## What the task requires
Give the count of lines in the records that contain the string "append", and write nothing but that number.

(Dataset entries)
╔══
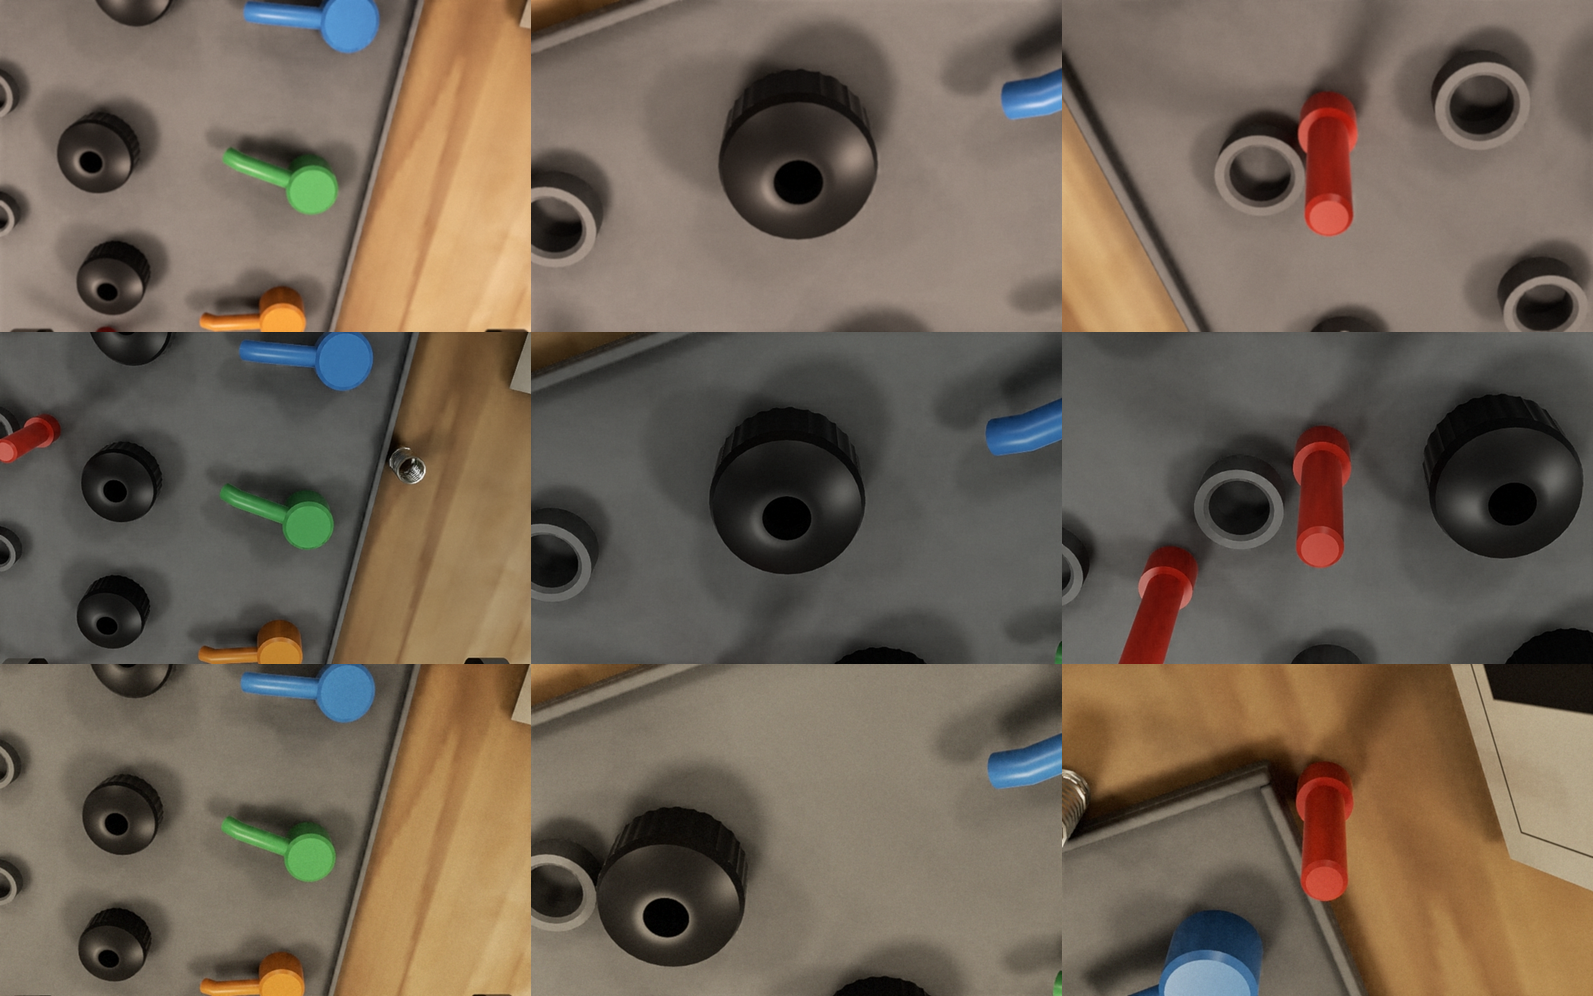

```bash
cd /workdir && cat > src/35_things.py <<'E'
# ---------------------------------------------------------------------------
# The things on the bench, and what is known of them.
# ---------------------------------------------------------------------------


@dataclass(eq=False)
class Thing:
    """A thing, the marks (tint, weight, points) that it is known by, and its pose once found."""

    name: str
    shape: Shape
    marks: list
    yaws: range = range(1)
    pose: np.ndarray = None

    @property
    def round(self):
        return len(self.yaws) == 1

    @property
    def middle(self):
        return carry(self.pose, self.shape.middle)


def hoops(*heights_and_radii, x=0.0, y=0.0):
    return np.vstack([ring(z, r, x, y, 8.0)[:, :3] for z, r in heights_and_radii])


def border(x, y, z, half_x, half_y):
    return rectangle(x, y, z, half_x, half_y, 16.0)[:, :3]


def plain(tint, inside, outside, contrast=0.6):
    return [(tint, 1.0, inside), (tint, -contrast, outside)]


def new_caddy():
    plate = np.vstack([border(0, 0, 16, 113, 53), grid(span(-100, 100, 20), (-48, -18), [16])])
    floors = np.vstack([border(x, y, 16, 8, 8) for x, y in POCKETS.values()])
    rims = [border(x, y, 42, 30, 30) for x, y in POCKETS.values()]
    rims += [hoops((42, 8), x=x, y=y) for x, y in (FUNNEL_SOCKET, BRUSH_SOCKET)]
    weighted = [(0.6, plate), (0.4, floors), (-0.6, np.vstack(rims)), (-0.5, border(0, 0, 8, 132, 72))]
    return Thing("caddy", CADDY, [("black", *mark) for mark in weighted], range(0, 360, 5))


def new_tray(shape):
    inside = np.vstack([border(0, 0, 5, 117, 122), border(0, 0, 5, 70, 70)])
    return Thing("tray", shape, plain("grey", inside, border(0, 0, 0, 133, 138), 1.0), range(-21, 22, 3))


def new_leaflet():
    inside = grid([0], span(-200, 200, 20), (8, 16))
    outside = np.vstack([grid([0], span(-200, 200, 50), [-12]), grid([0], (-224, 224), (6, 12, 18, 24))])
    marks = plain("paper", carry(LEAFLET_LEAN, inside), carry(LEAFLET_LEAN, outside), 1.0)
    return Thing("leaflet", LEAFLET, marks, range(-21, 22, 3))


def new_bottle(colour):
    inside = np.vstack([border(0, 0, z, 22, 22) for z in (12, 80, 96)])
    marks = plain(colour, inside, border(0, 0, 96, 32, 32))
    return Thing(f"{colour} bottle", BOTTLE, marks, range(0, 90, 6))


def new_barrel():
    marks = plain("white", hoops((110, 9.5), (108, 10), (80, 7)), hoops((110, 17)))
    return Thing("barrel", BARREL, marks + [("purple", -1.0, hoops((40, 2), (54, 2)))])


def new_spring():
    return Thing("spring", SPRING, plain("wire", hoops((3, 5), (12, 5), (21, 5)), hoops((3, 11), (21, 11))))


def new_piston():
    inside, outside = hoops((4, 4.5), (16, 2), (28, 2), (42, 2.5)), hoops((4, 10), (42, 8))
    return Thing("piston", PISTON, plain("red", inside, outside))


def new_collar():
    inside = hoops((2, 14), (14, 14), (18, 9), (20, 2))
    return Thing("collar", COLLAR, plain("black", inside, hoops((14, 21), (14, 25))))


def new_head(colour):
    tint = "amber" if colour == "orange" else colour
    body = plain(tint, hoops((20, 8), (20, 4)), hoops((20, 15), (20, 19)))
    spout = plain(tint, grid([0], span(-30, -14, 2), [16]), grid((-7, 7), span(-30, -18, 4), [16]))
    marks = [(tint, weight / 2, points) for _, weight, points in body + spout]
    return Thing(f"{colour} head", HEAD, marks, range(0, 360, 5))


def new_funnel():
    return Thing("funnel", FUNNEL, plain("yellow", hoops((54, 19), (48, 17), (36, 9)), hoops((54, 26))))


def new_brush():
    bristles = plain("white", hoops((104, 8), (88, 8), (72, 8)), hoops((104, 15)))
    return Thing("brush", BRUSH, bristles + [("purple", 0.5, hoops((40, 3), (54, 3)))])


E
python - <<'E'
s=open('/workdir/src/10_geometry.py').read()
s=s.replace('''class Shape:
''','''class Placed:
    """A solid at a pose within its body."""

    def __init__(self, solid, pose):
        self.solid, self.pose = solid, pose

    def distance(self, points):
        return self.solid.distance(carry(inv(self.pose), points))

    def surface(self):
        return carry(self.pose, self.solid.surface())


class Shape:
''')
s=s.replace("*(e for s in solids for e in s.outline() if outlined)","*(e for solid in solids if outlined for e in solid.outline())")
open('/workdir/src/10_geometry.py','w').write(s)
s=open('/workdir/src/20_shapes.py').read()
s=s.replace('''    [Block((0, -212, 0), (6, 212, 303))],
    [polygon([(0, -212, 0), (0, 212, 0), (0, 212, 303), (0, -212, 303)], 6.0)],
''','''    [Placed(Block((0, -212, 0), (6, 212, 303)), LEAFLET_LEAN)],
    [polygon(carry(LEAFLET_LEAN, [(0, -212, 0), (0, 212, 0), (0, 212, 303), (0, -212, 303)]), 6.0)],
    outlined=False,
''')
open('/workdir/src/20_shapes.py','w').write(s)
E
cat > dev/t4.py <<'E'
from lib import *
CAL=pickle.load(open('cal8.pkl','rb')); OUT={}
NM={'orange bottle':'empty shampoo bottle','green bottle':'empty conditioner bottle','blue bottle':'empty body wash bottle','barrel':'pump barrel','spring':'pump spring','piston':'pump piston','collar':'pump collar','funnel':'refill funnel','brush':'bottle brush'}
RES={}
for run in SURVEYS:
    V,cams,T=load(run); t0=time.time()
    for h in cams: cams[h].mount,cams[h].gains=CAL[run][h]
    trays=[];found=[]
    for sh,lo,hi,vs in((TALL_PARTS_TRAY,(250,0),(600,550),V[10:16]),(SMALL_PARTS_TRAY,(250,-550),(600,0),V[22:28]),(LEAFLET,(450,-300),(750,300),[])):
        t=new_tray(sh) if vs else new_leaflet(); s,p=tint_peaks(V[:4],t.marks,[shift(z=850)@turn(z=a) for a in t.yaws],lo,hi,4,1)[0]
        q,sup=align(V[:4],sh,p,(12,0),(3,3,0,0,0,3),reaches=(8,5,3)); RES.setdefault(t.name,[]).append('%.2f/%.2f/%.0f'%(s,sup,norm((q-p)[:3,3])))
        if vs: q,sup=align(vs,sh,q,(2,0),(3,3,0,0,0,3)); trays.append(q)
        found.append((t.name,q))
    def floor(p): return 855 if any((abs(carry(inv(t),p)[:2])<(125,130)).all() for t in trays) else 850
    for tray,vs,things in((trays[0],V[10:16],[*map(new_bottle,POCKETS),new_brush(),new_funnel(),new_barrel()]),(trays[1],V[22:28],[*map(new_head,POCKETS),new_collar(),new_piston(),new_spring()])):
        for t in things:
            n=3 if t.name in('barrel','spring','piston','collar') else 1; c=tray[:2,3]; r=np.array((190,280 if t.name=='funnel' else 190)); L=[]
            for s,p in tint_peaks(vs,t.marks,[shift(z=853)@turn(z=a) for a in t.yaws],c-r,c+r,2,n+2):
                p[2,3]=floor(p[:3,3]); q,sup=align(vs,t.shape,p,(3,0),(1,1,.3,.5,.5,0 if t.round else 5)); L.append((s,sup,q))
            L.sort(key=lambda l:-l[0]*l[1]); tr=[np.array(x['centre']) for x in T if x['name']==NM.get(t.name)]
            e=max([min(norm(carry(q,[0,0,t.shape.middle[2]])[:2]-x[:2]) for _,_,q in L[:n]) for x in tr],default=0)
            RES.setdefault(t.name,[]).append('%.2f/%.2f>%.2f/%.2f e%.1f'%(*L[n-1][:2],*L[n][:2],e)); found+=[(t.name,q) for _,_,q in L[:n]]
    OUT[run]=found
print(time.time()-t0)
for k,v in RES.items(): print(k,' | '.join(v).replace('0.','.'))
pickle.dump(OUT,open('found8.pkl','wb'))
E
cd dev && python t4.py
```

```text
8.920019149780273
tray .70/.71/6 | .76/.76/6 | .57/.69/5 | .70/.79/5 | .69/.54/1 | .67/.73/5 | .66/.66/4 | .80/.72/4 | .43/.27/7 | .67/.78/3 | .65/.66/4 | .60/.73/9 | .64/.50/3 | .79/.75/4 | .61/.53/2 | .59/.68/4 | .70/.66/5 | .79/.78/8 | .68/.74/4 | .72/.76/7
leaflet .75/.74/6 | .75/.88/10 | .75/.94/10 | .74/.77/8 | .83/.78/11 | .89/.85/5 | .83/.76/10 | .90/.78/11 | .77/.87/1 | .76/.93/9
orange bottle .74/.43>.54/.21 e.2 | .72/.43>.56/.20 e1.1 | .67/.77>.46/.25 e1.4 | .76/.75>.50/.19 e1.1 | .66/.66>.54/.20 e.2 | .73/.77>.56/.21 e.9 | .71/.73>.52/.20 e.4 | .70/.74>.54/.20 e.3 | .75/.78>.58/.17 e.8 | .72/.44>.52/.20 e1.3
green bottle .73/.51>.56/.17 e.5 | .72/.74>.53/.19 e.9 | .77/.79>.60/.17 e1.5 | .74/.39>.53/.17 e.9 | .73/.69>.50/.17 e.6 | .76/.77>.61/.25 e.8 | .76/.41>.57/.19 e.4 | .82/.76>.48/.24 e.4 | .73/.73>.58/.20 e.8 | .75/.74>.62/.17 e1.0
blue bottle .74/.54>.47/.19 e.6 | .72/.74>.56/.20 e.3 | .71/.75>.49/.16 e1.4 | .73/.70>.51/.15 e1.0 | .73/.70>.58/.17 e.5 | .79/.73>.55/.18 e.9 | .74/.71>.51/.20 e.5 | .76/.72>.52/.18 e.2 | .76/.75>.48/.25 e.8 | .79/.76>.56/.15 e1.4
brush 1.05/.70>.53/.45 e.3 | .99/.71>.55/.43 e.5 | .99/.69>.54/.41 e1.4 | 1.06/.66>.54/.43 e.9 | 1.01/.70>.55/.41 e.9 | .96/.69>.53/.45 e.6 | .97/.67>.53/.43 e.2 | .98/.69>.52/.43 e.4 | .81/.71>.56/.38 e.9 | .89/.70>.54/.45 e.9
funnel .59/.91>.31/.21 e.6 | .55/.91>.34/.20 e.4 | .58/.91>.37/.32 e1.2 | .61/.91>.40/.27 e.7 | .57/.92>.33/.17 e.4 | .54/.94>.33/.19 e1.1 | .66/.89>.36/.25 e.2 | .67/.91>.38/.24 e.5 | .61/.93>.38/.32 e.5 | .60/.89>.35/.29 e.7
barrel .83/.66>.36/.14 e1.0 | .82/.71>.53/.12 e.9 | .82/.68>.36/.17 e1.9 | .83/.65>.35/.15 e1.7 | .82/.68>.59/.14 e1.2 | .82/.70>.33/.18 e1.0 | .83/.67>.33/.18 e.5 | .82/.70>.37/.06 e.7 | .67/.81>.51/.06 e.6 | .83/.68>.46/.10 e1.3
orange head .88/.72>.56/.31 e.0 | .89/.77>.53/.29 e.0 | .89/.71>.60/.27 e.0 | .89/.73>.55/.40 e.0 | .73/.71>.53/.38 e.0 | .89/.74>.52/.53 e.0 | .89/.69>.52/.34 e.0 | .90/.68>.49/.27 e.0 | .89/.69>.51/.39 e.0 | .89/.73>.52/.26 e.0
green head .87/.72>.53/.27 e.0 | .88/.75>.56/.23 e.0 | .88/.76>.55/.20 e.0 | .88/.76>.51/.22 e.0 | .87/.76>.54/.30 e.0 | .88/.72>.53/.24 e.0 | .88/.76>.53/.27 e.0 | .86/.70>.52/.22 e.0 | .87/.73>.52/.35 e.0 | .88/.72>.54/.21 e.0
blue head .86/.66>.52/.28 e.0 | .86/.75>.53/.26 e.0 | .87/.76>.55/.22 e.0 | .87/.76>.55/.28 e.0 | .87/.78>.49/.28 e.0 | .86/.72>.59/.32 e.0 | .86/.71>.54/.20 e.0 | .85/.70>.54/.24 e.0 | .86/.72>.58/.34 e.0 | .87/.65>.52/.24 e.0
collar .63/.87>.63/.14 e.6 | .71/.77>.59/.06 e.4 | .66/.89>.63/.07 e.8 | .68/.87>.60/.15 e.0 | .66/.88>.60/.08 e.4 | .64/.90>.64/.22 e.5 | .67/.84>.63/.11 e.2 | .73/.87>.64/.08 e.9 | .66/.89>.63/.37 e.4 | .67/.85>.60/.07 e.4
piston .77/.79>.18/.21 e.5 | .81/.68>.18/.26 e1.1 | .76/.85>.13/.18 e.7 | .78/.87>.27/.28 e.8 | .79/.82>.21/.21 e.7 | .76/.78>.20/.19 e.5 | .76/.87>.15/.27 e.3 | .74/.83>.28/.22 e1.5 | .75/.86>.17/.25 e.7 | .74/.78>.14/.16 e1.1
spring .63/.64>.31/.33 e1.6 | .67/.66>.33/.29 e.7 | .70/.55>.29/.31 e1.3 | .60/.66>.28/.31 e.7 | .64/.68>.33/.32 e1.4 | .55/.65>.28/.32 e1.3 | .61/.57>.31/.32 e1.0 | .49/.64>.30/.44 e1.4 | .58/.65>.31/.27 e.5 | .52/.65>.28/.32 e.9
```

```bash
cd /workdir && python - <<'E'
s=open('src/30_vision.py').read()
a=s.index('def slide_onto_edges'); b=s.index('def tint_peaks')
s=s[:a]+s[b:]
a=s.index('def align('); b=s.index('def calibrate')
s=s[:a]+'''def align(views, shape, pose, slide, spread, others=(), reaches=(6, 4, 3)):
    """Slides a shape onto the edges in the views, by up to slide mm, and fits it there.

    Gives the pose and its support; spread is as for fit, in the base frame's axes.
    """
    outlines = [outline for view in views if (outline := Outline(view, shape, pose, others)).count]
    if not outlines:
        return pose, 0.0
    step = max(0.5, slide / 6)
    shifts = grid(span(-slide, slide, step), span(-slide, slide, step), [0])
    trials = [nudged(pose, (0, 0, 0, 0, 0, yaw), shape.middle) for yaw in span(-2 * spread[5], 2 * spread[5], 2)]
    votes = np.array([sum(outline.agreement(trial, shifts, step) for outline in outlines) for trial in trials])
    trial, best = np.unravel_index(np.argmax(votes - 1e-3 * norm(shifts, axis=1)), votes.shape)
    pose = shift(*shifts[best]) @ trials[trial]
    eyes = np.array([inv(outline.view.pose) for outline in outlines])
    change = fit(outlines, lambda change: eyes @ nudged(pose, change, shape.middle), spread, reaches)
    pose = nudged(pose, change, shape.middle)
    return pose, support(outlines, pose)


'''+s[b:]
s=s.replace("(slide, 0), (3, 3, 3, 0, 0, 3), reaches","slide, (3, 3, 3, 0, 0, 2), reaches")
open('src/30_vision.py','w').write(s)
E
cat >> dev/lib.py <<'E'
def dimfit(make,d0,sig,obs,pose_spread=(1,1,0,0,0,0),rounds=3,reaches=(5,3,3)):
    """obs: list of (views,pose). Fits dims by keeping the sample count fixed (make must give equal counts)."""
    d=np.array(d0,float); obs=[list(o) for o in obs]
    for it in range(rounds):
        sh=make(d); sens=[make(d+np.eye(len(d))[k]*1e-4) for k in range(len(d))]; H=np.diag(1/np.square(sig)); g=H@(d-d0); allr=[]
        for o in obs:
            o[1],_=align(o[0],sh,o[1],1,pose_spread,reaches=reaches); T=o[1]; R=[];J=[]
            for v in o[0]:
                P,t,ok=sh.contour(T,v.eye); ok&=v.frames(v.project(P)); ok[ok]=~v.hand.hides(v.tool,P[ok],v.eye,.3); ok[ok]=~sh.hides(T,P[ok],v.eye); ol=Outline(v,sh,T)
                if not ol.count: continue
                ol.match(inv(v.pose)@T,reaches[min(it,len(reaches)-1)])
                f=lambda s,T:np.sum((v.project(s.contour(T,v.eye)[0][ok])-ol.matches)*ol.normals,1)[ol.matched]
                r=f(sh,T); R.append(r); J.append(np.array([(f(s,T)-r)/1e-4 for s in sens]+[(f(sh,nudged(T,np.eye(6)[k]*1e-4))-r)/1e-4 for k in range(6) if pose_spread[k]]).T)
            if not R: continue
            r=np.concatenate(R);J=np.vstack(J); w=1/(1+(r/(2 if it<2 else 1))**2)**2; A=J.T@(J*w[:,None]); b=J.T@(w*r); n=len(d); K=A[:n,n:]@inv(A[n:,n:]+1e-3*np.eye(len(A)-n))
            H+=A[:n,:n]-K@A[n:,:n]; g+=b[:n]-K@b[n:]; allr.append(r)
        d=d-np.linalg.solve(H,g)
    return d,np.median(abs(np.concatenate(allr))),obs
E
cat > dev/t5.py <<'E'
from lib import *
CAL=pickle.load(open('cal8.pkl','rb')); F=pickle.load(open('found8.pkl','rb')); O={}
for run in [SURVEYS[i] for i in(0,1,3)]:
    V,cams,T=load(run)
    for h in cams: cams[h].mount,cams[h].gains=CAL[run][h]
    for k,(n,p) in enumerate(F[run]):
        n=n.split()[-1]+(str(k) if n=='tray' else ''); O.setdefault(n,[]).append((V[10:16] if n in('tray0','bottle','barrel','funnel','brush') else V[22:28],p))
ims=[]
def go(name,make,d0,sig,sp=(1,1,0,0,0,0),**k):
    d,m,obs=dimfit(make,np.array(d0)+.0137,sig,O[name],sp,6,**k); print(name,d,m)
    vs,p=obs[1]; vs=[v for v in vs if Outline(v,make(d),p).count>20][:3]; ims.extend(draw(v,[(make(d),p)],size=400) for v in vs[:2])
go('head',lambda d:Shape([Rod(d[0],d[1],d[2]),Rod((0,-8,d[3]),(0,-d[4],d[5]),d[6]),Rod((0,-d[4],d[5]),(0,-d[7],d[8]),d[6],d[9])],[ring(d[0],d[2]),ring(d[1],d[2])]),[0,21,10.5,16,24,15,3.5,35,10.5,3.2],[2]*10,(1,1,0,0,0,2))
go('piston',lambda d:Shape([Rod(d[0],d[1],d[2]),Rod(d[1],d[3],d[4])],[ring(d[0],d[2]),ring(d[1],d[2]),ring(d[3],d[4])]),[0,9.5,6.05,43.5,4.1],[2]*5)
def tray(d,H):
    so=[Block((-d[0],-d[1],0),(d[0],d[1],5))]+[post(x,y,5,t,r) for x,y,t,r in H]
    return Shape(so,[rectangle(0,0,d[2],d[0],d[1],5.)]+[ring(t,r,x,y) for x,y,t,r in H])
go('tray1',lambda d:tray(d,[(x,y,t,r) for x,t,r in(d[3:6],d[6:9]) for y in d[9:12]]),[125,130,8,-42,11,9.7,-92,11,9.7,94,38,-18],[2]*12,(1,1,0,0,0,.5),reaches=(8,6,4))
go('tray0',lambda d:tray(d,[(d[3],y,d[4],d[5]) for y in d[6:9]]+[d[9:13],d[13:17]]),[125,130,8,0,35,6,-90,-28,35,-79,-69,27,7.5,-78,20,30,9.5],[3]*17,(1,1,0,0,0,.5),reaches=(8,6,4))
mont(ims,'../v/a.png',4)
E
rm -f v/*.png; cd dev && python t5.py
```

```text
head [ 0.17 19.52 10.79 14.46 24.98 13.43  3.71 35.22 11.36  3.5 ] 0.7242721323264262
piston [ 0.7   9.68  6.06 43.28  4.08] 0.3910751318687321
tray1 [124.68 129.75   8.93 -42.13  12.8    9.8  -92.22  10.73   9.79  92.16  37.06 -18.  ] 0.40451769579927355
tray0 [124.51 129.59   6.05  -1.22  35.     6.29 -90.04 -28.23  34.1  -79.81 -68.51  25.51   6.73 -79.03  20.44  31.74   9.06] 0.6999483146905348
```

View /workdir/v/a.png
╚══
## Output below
8